Children with disabilities too often face societal discrimination and stigma which can result in their outright exclusion from fair and appropriate access to educational opportunities. UNICEF has estimated that 90% of children with disabilities living within developing contexts do not attend school (UNICEF, 2014). Those who do access formal education are often underserved by systematic shortcomings related to poorly prepared teachers, lack of supportive infrastructure, and insufficient resources and services.
INCLUSIVE EDUCATION AS AN EMERGING PRIORITY AREA IN GLOBAL EDUCATION DEVELOPMENT
In addition to the prominence disabilities receive within the Sustainable Development Goals (United Nations, 2018), the past year has seen heavy international attention paid to inclusive education. At the end of 2017, USAID and the World Bank announced a formal partnership to address inclusive education in Africa (World Bank, 2018). Early in 2018, the UK Government’s Department for International Development (DFID) declared that disability-inclusive development (Anders, M., 2018) would be a key part of their development priorities moving forward.
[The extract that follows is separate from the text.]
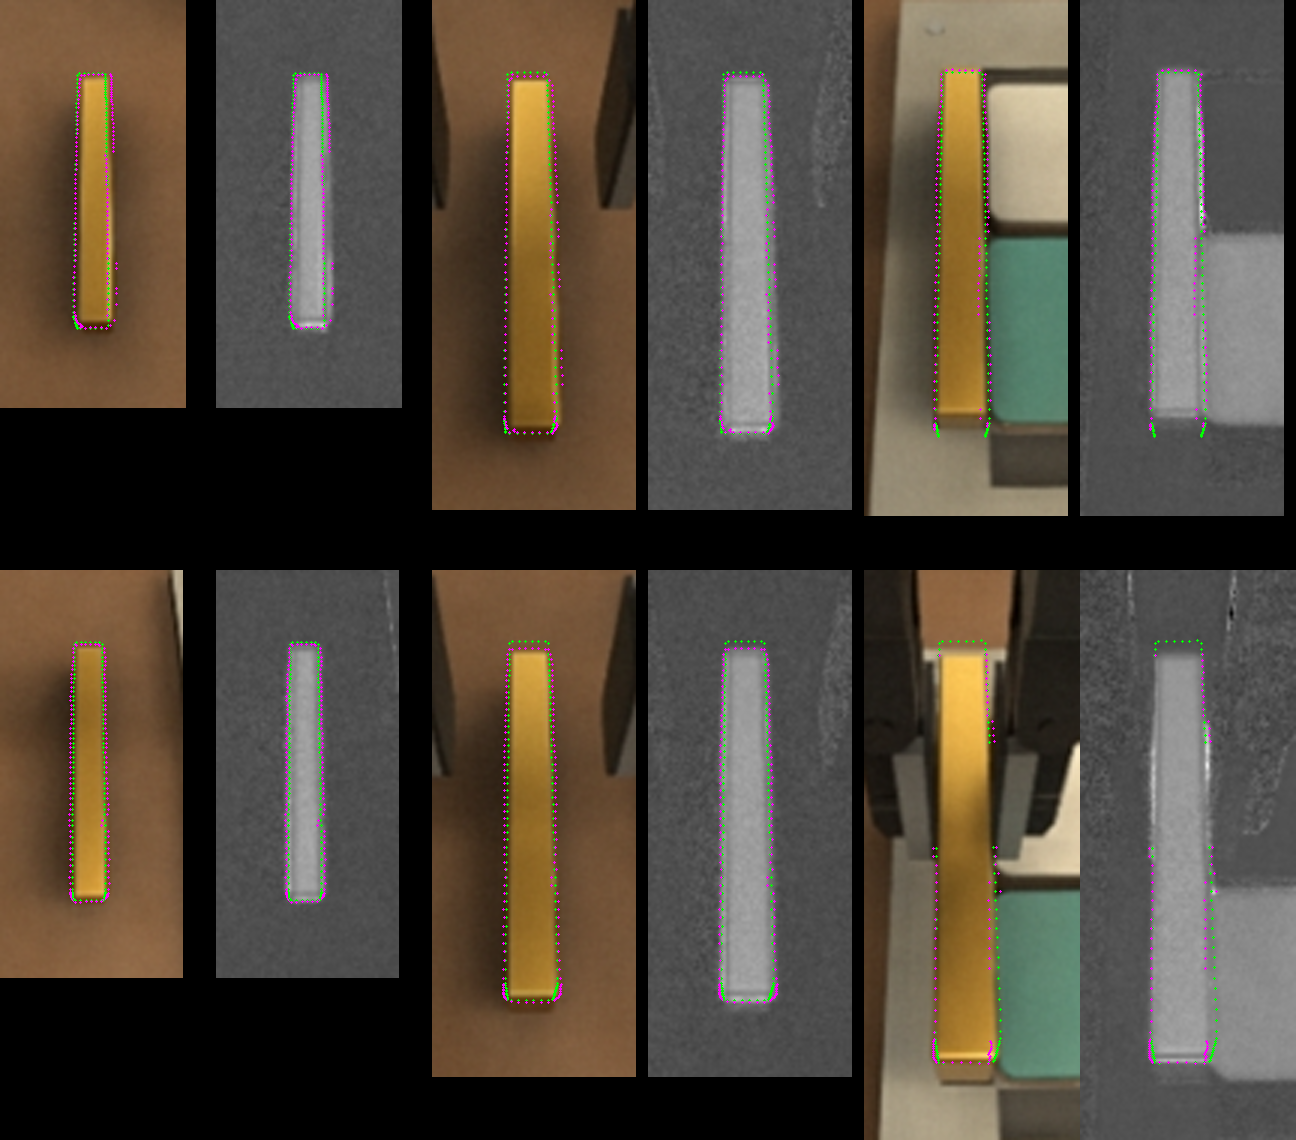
In July of 2018, DFID followed this announcement by co-hosting its first ever Global Disability Summit (gov.uk, 2018). DFID used the Summit to announce a new inclusive education initiative for children with disabilities (World Bank, 2018) to be supported by DFID, Norad, and the World Bank.
DISABILITIES AS A PRIORITY AREA OF THE EDUCATION EQUITY RESEARCH INITIATIVE
As the Equity Initiative’s Disability Task Team includes members from relevant international agencies, implementing partners and research institutions, we have been able to align and focus our research efforts in ways that consider existing gaps in knowledge as well as needs from targeted stakeholder groups. To date, the Equity Initiative has completed several landscape reviews and has issued recommendations on structuring common approaches to equity analysis across projects. For example, an analysis of major international databases has revealed that many countries do not actively collect disability data. For those that do, lack of consistent measurement tools and indicators specific to individuals with disabilities, make comparability across even similar contexts challenging (Education Equity Research Initiative, 2018).
Over the past year, the Equity Initiative’s Disability Task Team has explored a set of questions related to the following themes: 1) Screening & Identification, 2) Effective Interventions, and 3) Policy & Financing. Together this work aims to improve the availability and quality of data on the prevalence, access, and achievement of children with disabilities in education. Collective findings will help to inform improvements to policy and practice as well as further identify critical areas of study to advance the prospects of this persistently vulnerable and marginalized population.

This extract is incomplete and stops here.